= Christodora =

2016 novel by Tim Murphy

First edition

Christodora is a novel by New York City–based journalist Tim Murphy, first published on August 2, 2016 by Grove Press.

== Plot ==
In Christodora, Tim Murphy tells the story of diverse characters living in an iconic building in Manhattan's East Village, the Christodora.

Milly and Jared, with their adopted son Mateo, live unexpected experiences with their neighbor Hector, a former AIDS activist and a current addict.

There are radical changes that occur in their personal lives and community: first, the 2000s hipsters rising after the 1980s junkies and protesters, then the emergence of the wealthy residents of the 2020s.

This time travelling novel illustrates the difficult human experiences behind AIDS and puts the destructive power of hard drugs under the spotlight.

== Tim Murphy ==
Tim Murphy is a journalist, who for two decades worked on reporting LGBT-related topics (culture, politics, movements) through his publication in several magazines such as POZ Magazine (as an editor and staff writer), Out, The Advocate, and New York Magazine.

He got nominated for GLAAD Media Award for Outstanding Magazine Journalism for his coverage on the HIV-prevention pill regimen PrEP.

He is also a contributor in The New York Times and Condé Nast Traveler.

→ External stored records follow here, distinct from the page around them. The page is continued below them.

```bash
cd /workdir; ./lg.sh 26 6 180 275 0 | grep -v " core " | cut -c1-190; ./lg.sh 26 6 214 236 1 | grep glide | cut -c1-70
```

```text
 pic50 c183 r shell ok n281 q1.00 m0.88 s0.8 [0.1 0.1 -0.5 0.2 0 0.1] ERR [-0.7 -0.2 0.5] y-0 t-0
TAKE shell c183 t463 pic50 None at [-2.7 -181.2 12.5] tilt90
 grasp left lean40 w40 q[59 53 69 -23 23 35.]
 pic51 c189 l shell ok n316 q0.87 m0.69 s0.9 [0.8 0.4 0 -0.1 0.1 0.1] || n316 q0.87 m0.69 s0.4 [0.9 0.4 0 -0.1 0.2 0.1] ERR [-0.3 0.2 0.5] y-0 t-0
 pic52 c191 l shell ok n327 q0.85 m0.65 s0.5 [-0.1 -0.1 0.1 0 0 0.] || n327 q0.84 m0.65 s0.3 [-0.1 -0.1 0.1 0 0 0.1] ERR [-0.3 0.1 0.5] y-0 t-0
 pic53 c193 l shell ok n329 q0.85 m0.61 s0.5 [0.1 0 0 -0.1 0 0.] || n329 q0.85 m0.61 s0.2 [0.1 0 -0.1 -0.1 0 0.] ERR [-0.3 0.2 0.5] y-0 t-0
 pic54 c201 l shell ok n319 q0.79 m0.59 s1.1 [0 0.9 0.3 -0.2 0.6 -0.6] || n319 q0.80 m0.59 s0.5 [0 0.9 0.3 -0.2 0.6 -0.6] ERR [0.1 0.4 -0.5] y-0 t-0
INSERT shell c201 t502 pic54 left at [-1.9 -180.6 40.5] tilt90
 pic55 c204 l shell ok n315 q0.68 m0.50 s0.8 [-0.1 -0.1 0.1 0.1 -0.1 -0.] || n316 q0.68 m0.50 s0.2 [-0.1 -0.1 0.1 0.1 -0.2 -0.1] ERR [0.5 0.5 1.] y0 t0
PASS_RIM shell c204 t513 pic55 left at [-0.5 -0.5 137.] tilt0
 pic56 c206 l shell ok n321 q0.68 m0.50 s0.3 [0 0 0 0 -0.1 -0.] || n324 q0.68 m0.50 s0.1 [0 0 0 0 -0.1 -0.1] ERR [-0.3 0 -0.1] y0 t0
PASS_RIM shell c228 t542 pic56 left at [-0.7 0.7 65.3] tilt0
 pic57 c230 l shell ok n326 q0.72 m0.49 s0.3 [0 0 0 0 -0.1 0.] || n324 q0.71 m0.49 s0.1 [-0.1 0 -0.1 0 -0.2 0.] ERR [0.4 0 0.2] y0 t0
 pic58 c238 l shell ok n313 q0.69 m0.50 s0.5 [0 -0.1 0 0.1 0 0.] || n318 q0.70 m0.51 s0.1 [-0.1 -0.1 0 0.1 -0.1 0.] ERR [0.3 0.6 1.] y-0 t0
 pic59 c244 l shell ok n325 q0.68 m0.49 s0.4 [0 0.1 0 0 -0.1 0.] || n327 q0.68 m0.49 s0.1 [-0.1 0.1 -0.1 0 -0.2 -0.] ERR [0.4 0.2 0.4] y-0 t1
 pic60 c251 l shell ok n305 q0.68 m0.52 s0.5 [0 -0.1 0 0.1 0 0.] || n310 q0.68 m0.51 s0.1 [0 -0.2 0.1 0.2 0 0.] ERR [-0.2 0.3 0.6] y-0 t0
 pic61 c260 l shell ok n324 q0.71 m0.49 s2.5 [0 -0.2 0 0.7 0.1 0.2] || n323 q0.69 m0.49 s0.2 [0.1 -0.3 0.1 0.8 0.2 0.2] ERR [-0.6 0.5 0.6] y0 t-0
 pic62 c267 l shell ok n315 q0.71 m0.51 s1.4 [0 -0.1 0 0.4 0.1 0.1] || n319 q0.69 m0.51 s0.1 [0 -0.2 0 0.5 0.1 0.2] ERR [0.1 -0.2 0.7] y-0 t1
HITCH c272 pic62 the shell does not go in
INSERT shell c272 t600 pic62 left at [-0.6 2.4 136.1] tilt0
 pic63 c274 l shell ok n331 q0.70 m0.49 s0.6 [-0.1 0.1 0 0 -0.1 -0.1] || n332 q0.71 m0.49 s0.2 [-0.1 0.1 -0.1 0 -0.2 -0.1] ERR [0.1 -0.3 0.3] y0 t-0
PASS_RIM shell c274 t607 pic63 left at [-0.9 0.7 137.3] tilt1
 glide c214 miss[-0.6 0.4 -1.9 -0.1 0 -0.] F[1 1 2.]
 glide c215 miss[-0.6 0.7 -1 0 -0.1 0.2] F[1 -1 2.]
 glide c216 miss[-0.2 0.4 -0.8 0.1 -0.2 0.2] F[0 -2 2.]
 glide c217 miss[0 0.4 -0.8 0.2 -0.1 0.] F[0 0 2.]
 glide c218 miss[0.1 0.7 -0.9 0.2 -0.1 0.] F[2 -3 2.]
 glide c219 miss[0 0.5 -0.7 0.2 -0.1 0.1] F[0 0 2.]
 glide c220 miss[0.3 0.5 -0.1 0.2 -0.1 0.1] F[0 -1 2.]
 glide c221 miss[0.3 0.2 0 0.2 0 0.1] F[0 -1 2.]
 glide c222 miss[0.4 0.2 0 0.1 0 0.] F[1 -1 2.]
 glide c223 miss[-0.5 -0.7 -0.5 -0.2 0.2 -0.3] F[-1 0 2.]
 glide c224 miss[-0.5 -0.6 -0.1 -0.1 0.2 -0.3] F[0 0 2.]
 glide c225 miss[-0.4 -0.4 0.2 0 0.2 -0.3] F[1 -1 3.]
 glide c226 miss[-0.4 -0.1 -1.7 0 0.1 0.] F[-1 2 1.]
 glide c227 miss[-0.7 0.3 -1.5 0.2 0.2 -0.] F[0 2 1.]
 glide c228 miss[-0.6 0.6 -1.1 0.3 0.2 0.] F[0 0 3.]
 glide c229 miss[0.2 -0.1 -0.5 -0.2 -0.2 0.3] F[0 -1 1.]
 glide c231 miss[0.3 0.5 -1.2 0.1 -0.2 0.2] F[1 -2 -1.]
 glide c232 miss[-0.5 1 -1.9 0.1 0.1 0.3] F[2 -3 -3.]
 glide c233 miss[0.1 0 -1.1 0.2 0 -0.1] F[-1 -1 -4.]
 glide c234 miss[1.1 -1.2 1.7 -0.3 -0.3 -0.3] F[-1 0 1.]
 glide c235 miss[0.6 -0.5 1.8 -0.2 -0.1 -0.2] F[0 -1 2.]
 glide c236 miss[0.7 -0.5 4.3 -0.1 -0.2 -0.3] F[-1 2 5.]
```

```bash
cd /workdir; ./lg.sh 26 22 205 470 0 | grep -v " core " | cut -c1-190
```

He lives in Brooklyn and the Hudson Valley.

== Awards ==
- 2017 : Andrew Carnegie Medal Nominee for Fiction

== TV adaptation ==
Paramount Television has optioned the novel for a limited TV series. Ira Sachs and Mauricio Zacharias will write the adaptation, with Sachs to direct. It will be produced by Cary Fukunaga with his production company Parliament of Owls.